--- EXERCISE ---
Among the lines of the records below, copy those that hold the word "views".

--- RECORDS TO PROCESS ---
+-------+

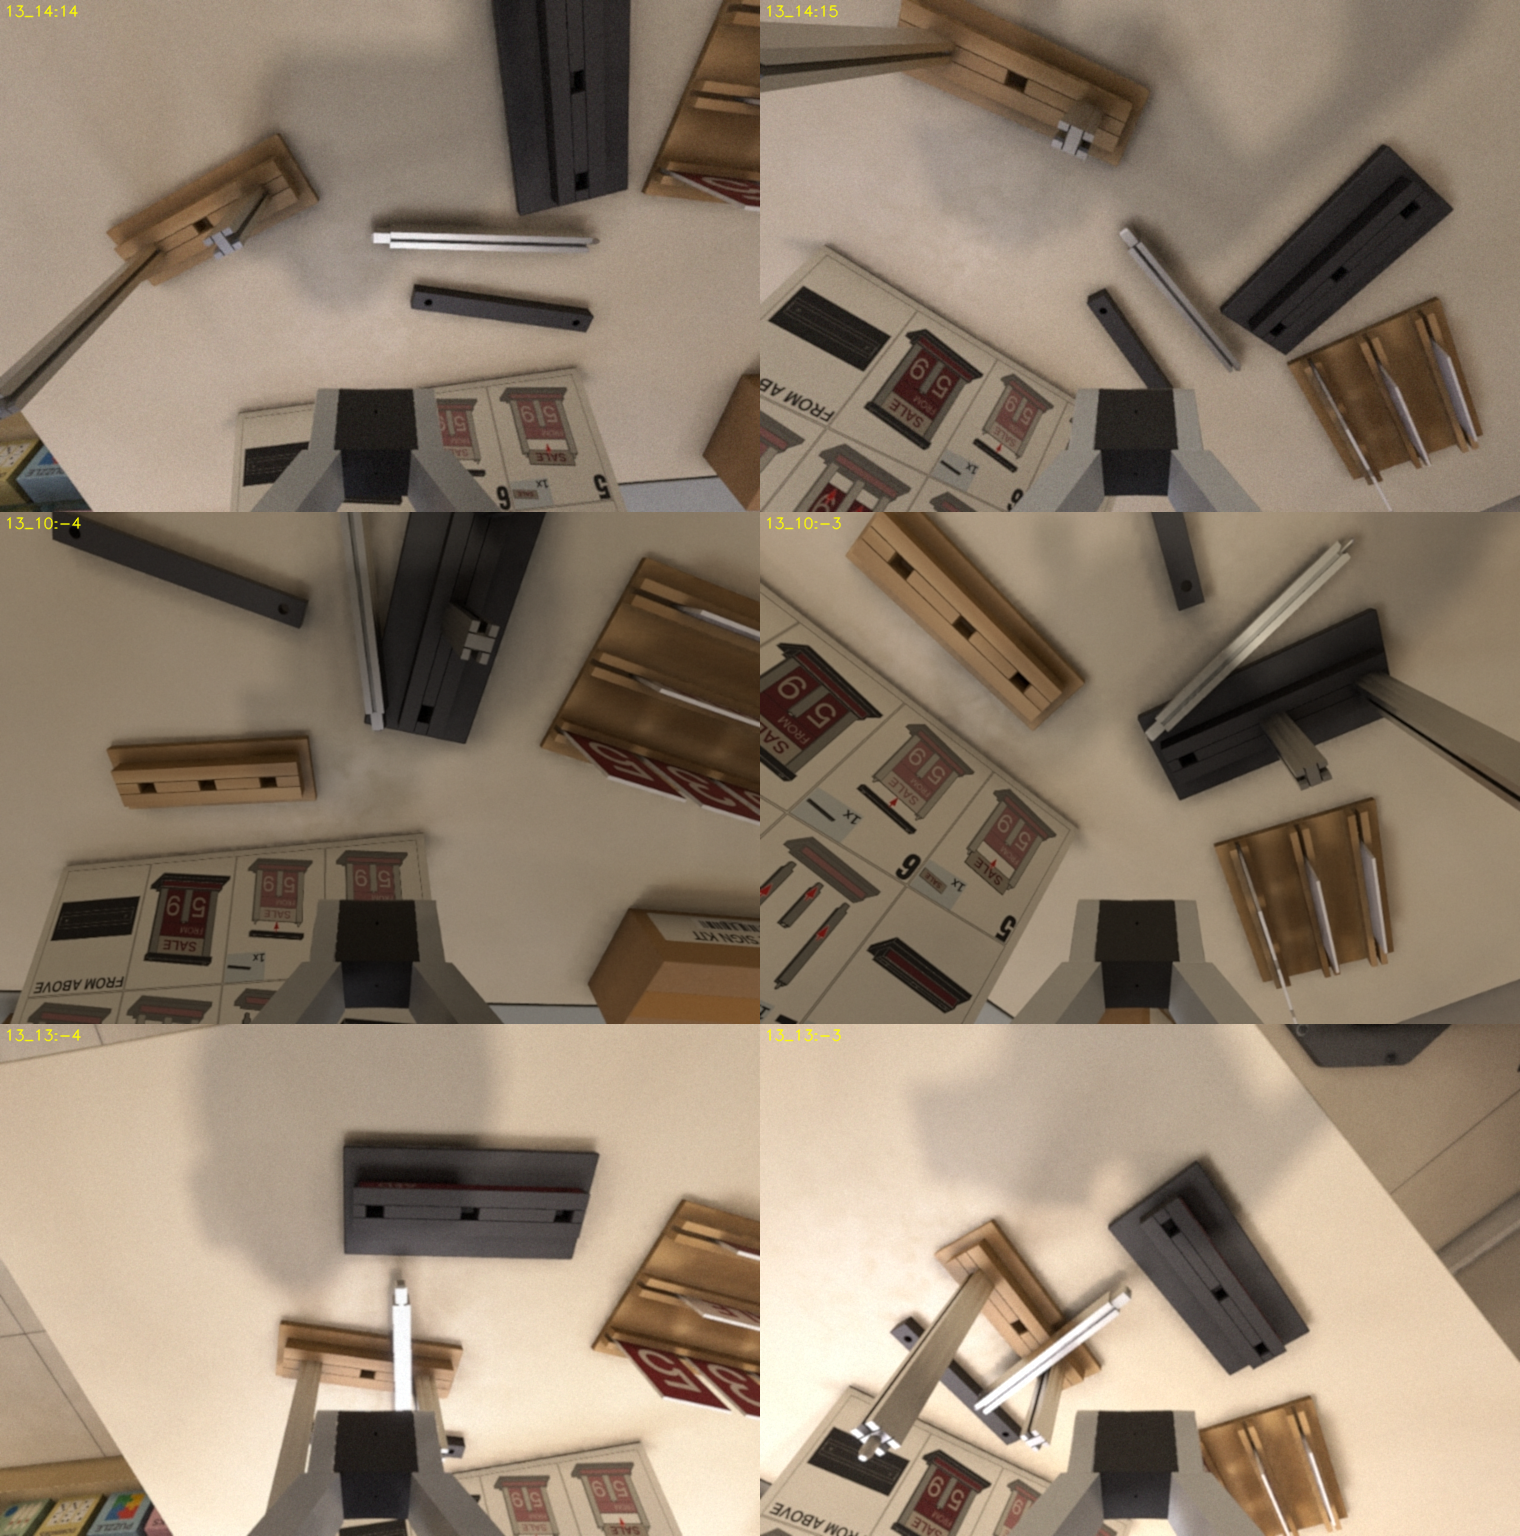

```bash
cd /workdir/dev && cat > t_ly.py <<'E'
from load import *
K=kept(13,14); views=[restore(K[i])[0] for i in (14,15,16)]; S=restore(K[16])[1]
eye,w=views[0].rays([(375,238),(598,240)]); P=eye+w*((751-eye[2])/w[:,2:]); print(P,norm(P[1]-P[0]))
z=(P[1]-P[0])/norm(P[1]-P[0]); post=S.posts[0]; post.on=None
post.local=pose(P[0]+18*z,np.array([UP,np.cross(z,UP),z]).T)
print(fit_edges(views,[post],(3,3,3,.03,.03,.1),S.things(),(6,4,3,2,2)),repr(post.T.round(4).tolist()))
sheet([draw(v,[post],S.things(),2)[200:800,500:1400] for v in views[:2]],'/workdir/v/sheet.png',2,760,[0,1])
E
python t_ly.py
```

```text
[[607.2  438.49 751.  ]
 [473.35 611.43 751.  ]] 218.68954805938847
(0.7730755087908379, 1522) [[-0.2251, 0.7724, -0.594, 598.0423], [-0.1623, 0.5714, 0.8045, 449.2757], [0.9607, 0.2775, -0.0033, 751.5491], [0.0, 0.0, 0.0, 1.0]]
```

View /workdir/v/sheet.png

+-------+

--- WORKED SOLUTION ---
K=kept(13,14); views=[restore(K[i])[0] for i in (14,15,16)]; S=restore(K[16])[1]
eye,w=views[0].rays([(375,238),(598,240)]); P=eye+w*((751-eye[2])/w[:,2:]); print(P,norm(P[1]-P[0]))
print(fit_edges(views,[post],(3,3,3,.03,.03,.1),S.things(),(6,4,3,2,2)),repr(post.T.round(4).tolist()))
sheet([draw(v,[post],S.things(),2)[200:800,500:1400] for v in views[:2]],'/workdir/v/sheet.png',2,760,[0,1])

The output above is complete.